Serial.print(OneWire::crc8(data, 8), HEX);

Serial.println();

// Convert the data to actual temperature

// because the result is a 16 bit signed integer, it should

// be stored to an "int16_t" type, which is always 16 bits

// even when compiled on a 32 bit processor.
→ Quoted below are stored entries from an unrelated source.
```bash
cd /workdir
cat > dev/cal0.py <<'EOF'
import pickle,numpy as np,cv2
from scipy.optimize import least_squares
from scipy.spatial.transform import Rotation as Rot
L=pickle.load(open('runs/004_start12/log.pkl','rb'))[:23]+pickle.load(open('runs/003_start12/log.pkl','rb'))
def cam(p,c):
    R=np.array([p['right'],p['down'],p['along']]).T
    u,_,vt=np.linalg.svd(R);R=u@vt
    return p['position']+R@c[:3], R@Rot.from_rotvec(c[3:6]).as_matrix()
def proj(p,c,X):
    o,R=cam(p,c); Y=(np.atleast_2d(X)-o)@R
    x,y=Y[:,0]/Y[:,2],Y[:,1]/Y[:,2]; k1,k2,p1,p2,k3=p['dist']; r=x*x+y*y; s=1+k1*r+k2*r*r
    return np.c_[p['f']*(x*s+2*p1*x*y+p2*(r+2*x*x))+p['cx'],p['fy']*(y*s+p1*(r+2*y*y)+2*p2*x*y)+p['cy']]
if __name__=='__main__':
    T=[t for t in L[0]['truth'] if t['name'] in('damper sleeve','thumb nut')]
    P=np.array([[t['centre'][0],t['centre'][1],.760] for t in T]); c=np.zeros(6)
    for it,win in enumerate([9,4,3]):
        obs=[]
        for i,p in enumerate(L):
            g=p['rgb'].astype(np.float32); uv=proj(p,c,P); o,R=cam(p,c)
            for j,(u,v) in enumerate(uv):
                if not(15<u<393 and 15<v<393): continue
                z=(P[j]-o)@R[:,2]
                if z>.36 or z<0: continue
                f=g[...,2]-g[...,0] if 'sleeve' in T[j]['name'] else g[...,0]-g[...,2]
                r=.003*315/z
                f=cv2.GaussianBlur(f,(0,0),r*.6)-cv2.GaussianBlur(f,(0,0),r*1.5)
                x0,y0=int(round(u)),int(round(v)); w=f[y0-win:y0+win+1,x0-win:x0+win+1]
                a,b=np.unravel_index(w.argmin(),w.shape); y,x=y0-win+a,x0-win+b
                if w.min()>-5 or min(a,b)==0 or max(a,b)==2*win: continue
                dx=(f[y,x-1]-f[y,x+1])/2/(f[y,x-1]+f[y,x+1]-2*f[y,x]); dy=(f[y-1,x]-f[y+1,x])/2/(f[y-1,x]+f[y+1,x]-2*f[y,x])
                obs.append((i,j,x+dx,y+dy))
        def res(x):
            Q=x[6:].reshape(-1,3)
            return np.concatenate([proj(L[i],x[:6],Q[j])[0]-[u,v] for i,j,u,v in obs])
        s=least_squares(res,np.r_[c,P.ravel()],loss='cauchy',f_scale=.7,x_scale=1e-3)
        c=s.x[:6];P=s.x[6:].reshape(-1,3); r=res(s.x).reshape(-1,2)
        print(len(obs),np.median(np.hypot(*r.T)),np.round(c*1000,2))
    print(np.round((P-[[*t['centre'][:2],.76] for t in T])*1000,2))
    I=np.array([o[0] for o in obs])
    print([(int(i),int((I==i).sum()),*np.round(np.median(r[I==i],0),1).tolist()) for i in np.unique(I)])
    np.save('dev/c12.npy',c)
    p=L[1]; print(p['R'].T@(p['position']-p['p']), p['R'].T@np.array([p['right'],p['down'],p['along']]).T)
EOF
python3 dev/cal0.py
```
int16_t raw = (data[1] << 8) | data[0];

if (type_s) {

raw = raw << 3; // 9 bit resolution default

if (data[7] == 0x10) {

// "count remain" gives full 12 bit resolution

raw = (raw & 0xFFF0) + 12 - data[6];

}

} else {

byte cfg = (data[4] & 0x60);

// at lower res, the low bits are undefined, so let's zero them

if (cfg == 0x00) raw = raw & ~7; // 9 bit resolution, 93.75 ms

else if (cfg == 0x20) raw = raw & ~3; // 10 bit res, 187.5 ms

else if (cfg == 0x40) raw = raw & ~1; // 11 bit res, 375 ms

//// default is 12 bit resolution, 750 ms conversion time

}

celsius = (float)raw / 16.0;

fahrenheit = celsius * 1.8 + 32.0;

Serial.print(" Temperature = ");

Serial.print(celsius);

Serial.print(" Celsius, ");

Serial.print(fahrenheit);

Serial.println(" Fahrenheit");

lcd.setCursor(0,0);

lcd.print("C:");

lcd.print(celsius);

lcd.setCursor(9,0);

lcd.print("F:");

lcd.print(fahrenheit);

/////

temp = celsius; // get the temperature

Serial.print( temp );

if(temp < tempMin) // if temp is lower than minimum temp

{

fanSpeed = 0; // fan is not spinning

analogWrite(Fan, fanSpeed);

FanPWM=0;

digitalWrite(Fan, LOW);

}

if((temp >= tempMin) && (temp <= tempMax)) // if temperature is higher than minimum temp

{

fanSpeed = temp;//map(temp, tempMin, tempMax, 0, 100); // the actual speed of fan//map(temp, tempMin, tempMax, 32, 255);

fanSpeed=1.5*fanSpeed;

FanPWM = map(temp, tempMin, tempMax, 0, 100); // speed of fan to display on LCD100

analogWrite(Fan, fanSpeed); // spin the fan at the fanSpeed speed

}

if(temp > tempMax) // if temp is higher than tempMax

{

digitalWrite(led, HIGH); // turn on led

}

else // else turn of led

{

digitalWrite(led, LOW);

}

lcd.setCursor(0,1); // move cursor to next line

lcd.print("FAN SPEED: ");

lcd.print(FanPWM); // display the fan speed

lcd.print("%");

lcd.print(" ");

delay(200);

//lcd.clear();

}

After a successful upload, open the Serial Monitor at a baud rate of 9600. Press the “EN/RST” button on the Arduino Uno board and see the result in monitor.